COMPENSATION OF BROKER. 1. The Broker is entitled to retain out of premiums so collected, as its full compensation on such business, commissions in accordance with the rates set forth by NIP Group. For the purpose of determining the Broker’s commissions, premiums shall be defined as gross premiums written less return premiums. 2. The Broker understands and agrees that the commissions retained by the Broker on business under this Agreement are subject to: a. change at any time by the Insurers in accordance with the rules and regulations of such Insurers; and b. the determination of the Insurers which shall have sole discretion as to the classification, type, class or kind of any policy and the commission rate applicable to such policies. 3. The Broker shall refund ratably to NIP Group, on all business subject to this Agreement, commissions on cancelled insurance coverage and reductions in premiums at the same rate at which such commissions were originally retained by the Broker. 4. NIP Group may offset any balance or balances due from the Broker under this Agreement with any balance NIP Group holds due the Broker. If there is no balance held by NIP Group or such balance is insufficient to pay NIP Group for return commissions or other amounts owed it by the Broker under this Agreement, NIP Group shall bill the Broker and the Broker shall pay such return commissions or other amounts within thirty (30) days. NIP Group’s right of offset shall include the right to offset against amounts owed to the Broker any liability incurred by NIP Group by reason of the negligence or unauthorized acts of the Broker. 5. No assignment of commissions by the Broker shall be binding on NIP Group unless consented to in writing by NIP Group.

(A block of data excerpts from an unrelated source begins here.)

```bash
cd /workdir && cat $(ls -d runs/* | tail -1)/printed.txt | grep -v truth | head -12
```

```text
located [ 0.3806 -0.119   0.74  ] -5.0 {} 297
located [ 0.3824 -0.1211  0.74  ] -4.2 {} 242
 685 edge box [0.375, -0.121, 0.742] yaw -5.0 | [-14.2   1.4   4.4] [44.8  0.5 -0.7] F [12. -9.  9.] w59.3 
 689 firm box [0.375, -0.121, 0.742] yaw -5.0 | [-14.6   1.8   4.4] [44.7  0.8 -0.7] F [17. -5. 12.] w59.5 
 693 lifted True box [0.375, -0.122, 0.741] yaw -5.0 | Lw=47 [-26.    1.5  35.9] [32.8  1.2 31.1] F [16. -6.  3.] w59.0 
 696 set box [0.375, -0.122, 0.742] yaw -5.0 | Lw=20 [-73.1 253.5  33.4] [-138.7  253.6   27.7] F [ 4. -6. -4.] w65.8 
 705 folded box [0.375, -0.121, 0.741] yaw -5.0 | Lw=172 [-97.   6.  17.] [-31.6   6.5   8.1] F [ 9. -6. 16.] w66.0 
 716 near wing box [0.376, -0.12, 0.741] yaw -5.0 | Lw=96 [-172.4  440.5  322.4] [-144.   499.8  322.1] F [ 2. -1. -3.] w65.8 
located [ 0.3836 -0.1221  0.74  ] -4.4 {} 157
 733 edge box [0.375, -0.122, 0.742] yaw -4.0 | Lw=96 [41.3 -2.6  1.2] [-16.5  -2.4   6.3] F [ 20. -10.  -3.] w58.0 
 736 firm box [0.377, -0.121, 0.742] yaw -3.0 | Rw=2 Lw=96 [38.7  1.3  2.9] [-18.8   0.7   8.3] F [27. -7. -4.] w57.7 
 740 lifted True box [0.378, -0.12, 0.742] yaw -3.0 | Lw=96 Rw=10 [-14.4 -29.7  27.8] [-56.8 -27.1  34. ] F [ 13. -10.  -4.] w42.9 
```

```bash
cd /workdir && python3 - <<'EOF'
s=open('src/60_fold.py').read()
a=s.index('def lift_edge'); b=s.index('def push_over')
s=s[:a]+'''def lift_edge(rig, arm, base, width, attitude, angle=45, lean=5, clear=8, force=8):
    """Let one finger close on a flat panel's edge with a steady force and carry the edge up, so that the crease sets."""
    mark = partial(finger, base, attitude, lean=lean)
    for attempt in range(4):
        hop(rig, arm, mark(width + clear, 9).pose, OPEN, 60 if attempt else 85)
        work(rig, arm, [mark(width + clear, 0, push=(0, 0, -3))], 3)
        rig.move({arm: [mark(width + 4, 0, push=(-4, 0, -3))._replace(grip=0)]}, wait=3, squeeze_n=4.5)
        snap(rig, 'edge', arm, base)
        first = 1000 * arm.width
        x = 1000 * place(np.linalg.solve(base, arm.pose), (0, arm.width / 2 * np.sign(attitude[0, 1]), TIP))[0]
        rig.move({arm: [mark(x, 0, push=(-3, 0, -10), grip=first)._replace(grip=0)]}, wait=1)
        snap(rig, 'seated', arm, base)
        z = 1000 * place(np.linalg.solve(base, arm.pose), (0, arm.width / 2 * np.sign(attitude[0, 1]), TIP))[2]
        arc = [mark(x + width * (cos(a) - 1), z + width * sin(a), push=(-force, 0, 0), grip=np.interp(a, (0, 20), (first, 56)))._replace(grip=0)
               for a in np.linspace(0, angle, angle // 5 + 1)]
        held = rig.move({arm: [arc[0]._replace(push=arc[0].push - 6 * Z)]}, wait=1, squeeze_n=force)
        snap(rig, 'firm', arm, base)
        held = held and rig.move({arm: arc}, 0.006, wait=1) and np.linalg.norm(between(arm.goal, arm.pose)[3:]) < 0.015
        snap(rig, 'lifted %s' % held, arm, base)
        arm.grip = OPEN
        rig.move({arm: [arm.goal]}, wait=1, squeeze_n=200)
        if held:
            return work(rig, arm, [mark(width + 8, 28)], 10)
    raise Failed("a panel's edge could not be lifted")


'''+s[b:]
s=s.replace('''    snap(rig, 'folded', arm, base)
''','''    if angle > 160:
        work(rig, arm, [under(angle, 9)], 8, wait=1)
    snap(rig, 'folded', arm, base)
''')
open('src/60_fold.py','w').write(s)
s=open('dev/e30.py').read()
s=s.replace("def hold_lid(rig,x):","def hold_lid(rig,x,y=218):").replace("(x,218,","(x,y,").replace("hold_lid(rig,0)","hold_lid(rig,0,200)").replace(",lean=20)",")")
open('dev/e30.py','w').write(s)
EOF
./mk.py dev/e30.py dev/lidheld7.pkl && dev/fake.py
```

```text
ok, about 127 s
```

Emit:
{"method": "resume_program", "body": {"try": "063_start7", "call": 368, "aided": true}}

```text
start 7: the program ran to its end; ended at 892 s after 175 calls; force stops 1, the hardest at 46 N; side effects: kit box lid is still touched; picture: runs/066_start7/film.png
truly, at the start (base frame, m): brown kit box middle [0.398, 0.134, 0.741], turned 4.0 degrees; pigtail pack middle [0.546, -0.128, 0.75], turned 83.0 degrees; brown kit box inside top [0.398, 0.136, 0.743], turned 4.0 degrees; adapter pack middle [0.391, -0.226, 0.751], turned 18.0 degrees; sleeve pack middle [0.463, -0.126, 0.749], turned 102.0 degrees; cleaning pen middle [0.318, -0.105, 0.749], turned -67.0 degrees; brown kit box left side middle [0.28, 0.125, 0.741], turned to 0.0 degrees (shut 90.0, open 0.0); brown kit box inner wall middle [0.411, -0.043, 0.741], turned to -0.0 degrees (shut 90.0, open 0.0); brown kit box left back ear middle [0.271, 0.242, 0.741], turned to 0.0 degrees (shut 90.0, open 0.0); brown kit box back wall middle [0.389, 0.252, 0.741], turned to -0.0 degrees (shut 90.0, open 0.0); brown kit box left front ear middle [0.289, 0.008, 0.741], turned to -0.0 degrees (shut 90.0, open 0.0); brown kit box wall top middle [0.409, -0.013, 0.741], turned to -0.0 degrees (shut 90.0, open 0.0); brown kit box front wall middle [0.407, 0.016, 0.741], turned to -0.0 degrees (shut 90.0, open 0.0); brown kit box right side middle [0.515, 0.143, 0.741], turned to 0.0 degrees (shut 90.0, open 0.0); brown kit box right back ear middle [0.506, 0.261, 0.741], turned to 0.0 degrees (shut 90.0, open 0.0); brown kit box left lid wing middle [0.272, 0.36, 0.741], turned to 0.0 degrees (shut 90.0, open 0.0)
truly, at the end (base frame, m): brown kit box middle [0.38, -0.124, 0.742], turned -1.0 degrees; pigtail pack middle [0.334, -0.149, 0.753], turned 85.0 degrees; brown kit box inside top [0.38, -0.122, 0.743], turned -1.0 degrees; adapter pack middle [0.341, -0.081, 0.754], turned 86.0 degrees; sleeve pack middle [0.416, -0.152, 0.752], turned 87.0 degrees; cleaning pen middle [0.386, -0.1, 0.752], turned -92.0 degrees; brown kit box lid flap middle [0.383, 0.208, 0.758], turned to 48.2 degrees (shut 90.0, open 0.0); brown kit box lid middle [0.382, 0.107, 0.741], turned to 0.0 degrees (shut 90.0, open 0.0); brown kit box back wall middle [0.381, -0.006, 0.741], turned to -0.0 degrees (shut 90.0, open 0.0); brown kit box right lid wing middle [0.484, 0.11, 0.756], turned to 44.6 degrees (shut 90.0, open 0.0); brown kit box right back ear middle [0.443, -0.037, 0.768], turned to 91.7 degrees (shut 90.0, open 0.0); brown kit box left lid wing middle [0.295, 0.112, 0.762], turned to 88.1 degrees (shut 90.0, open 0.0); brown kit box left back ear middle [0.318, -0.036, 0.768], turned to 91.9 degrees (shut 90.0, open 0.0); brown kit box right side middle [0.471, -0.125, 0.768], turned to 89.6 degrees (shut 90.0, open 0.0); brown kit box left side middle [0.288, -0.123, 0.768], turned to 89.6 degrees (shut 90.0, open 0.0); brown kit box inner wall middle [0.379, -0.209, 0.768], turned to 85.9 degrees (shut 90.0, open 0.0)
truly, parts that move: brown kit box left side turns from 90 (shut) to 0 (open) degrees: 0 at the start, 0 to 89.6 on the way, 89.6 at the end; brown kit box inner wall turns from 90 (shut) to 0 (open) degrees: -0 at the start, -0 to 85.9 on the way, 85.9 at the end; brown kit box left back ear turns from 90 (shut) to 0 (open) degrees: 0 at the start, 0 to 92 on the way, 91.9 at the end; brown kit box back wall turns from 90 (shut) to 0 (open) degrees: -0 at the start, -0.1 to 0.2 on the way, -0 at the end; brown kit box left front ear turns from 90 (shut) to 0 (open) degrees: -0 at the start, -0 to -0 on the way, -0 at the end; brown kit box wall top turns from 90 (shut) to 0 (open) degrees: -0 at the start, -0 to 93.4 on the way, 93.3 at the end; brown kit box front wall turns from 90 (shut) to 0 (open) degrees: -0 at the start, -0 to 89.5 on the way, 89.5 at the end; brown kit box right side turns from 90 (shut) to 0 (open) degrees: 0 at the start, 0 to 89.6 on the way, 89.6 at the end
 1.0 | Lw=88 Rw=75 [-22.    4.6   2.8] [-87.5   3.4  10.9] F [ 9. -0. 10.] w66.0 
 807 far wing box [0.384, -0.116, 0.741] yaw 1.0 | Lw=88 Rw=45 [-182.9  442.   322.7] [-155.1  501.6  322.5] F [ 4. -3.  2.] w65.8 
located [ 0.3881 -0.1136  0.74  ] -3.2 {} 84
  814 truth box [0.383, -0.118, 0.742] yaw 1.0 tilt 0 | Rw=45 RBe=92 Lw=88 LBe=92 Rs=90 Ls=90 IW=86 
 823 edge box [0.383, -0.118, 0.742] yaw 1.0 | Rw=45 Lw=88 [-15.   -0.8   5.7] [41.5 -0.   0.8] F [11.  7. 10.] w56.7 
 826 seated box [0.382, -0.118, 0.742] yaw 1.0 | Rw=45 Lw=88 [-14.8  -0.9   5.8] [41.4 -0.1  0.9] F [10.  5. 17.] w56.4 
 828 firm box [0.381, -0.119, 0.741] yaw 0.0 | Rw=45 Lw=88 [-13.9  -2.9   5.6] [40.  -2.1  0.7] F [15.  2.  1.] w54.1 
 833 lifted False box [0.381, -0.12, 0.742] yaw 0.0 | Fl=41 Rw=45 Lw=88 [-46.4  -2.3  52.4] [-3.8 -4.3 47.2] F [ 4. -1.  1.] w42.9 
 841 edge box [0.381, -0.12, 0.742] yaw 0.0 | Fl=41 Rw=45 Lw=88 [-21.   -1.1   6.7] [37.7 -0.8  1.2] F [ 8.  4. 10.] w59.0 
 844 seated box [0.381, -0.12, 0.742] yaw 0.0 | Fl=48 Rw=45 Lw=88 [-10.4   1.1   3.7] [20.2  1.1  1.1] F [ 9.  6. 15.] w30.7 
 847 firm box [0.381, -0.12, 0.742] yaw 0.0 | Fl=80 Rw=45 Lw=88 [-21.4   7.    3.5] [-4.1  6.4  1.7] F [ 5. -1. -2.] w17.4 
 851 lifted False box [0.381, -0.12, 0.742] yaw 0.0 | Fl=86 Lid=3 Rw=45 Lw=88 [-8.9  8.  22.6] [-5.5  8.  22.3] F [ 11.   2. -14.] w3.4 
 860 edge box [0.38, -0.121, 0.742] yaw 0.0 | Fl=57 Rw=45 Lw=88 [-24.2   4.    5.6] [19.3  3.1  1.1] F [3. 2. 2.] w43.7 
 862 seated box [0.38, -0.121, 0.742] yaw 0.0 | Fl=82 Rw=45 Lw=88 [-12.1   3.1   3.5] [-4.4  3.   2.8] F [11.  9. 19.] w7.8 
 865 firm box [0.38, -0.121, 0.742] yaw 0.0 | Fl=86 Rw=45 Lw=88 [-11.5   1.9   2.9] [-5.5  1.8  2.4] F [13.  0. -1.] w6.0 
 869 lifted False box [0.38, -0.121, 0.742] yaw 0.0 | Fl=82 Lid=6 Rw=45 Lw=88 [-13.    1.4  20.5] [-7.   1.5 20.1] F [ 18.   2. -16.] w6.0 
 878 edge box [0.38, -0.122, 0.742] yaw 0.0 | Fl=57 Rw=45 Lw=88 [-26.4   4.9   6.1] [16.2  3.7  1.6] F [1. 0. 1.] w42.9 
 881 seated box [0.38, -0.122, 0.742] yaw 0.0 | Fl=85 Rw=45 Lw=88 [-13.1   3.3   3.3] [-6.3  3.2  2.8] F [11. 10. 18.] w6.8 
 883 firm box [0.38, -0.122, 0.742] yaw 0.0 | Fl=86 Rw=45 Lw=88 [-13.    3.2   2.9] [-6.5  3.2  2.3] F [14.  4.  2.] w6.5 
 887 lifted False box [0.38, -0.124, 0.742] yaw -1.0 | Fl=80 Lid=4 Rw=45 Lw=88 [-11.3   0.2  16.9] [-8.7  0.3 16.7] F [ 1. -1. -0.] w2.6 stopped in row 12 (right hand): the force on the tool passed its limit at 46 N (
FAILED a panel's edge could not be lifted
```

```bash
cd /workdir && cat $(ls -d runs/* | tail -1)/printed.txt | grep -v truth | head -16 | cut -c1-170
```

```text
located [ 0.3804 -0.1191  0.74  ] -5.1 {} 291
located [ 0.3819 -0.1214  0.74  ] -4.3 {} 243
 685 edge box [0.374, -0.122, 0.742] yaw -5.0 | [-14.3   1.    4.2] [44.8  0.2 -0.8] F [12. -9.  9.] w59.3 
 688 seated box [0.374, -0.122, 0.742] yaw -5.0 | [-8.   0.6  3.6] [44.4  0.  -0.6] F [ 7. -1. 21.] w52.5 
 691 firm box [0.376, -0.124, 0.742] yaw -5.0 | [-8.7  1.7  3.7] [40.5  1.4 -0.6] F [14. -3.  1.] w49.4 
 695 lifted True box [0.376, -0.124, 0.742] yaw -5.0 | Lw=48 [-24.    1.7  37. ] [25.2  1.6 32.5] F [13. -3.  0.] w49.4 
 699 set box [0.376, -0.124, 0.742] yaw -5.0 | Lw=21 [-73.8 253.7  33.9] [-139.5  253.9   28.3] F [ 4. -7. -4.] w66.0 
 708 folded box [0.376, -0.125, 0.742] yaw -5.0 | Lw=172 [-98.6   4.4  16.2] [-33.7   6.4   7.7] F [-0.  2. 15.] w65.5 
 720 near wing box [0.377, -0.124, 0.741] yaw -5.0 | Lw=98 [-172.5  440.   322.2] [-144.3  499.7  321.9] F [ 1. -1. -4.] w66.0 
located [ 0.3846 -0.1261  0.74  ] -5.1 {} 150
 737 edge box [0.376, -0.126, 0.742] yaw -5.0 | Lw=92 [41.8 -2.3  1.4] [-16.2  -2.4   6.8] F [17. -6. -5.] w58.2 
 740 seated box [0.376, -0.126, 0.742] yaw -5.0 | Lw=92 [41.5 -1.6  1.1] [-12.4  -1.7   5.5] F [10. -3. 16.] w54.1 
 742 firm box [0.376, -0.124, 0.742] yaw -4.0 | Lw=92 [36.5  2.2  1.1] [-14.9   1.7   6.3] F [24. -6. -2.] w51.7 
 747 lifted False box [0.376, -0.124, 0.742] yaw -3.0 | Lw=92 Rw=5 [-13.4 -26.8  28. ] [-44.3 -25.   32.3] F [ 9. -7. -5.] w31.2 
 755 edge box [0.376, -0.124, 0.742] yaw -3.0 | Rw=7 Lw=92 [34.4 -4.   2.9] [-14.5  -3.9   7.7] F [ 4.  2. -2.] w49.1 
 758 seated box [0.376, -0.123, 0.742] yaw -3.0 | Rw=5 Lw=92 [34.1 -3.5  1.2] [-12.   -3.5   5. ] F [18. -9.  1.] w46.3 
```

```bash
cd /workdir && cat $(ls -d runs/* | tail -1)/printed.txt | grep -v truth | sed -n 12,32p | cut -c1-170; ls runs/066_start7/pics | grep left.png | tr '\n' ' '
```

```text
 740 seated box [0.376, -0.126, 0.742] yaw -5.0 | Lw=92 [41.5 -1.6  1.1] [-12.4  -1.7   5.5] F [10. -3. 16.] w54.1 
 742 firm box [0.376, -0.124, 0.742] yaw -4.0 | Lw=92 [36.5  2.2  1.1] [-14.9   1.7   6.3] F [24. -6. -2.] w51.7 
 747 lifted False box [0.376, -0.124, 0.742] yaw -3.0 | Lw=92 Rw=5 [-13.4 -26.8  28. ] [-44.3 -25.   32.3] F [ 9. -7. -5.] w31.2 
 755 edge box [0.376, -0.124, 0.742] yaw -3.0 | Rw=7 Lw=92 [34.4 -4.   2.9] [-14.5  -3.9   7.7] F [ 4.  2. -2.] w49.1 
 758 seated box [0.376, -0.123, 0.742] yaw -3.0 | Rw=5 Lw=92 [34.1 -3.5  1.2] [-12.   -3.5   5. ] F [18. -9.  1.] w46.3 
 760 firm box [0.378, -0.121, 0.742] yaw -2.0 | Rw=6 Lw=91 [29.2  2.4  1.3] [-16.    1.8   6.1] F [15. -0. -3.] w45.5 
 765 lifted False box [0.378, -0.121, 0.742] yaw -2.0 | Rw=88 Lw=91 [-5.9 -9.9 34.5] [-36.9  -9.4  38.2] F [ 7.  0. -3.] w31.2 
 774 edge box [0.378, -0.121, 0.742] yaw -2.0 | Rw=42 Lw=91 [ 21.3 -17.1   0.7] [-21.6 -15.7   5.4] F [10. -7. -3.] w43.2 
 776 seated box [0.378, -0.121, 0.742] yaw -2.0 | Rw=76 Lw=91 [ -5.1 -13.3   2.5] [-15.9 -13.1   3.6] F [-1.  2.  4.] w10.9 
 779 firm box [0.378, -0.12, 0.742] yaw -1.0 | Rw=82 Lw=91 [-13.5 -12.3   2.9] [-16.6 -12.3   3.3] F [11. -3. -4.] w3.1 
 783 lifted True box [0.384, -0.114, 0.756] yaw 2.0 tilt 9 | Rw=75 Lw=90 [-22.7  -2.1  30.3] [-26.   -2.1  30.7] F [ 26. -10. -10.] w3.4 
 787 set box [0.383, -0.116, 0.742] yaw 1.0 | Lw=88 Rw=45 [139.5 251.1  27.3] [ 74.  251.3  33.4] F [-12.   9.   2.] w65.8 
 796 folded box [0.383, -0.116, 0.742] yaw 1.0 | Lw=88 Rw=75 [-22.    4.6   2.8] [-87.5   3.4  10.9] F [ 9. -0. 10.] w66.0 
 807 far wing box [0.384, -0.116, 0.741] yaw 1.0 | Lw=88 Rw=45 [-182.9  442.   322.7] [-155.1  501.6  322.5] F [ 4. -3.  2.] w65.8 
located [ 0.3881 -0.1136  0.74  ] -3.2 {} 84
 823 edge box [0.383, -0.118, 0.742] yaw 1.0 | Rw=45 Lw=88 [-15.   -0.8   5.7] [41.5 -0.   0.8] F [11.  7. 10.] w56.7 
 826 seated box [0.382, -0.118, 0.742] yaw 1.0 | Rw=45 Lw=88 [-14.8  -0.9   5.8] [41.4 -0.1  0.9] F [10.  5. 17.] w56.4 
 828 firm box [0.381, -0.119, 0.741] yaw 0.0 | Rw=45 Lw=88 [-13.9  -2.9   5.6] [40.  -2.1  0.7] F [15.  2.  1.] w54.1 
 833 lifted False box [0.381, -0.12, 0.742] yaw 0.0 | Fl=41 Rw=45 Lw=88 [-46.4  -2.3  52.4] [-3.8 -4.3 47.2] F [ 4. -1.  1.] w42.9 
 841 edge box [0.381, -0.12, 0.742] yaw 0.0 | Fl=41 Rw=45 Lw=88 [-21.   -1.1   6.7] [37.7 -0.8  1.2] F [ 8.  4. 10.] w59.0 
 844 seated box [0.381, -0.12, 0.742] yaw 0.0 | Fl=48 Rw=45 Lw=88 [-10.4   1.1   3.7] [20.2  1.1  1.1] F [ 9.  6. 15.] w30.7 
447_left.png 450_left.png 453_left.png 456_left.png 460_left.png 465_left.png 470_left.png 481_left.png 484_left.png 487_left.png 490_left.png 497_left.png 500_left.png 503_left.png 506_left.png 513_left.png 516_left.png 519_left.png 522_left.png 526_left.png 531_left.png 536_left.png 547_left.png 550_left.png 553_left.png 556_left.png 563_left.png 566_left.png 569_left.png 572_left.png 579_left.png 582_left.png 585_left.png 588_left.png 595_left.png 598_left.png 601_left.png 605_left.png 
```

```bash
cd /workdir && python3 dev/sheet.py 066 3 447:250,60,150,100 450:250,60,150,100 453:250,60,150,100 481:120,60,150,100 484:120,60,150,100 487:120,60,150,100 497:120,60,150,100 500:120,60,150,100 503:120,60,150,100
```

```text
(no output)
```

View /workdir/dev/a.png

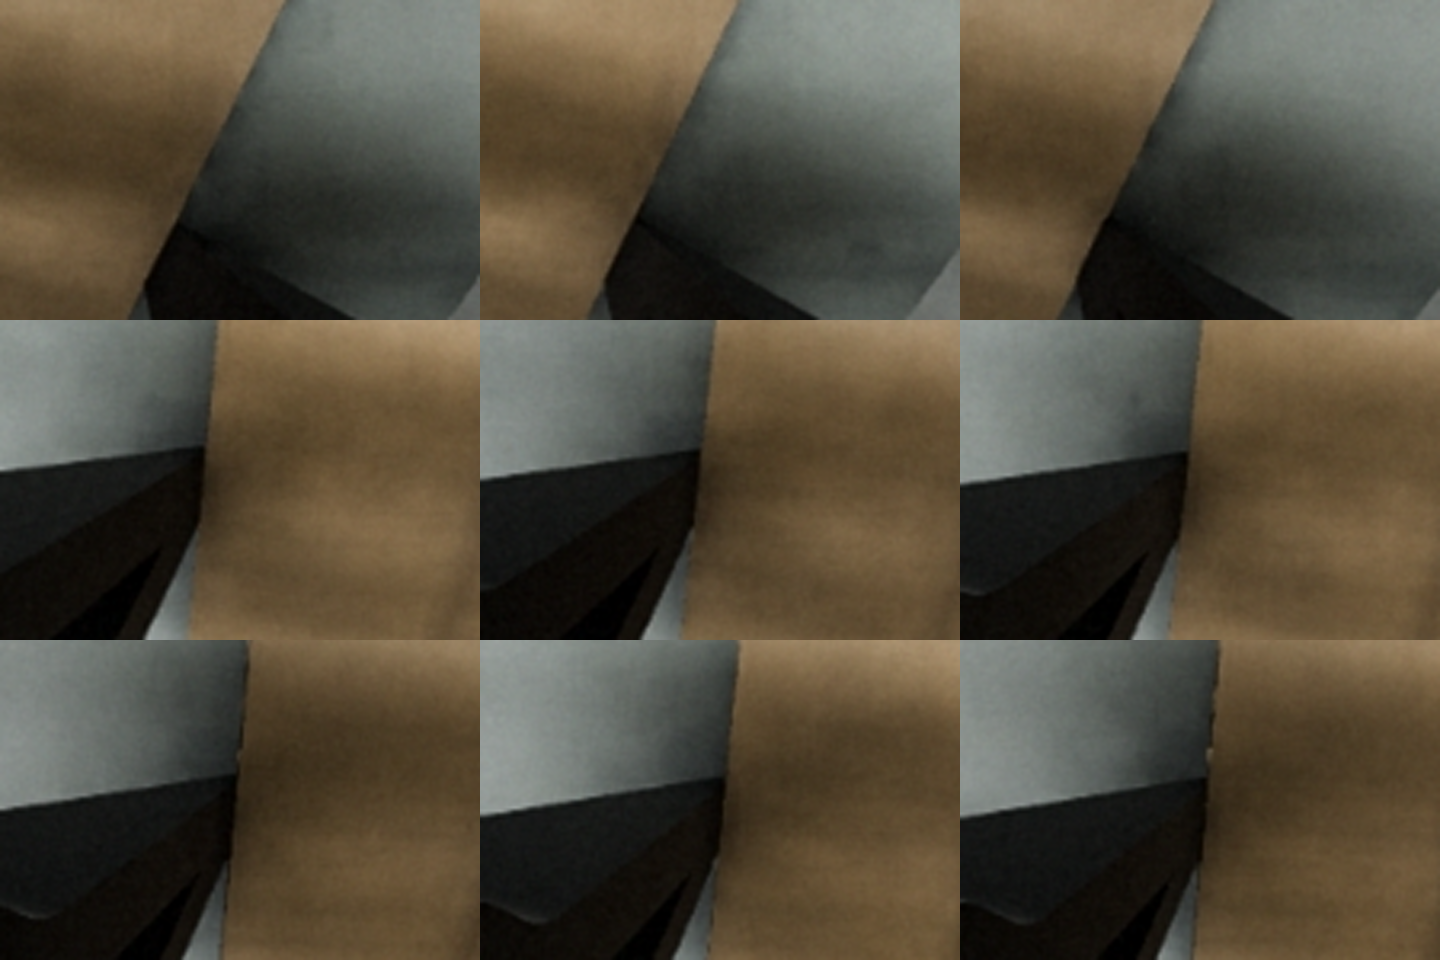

If consent to an assignment of commission is granted by NIP Group, such assignment shall be subject to all terms and conditions of this Agreement, including the right of reduction or setoff set forth in Section III.4. above.
BOOKS, ACCOUNTS AND RECORDS. 1. The Broker will keep complete and accurate records of the business transacted by it under this Agreement, including, but not limited to, all policy records created by it during the term of this Agreement. The Broker will retain such records while this Agreement is in effect and for seven (7) years after any termination of this Agreement. The Broker will be responsible for retaining all records on behalf of NIP Group in hard copy form, microfilm and/or other generally accepted information storage medium, as well as in any reasonable back-up form requested by NIP Group for the period described above.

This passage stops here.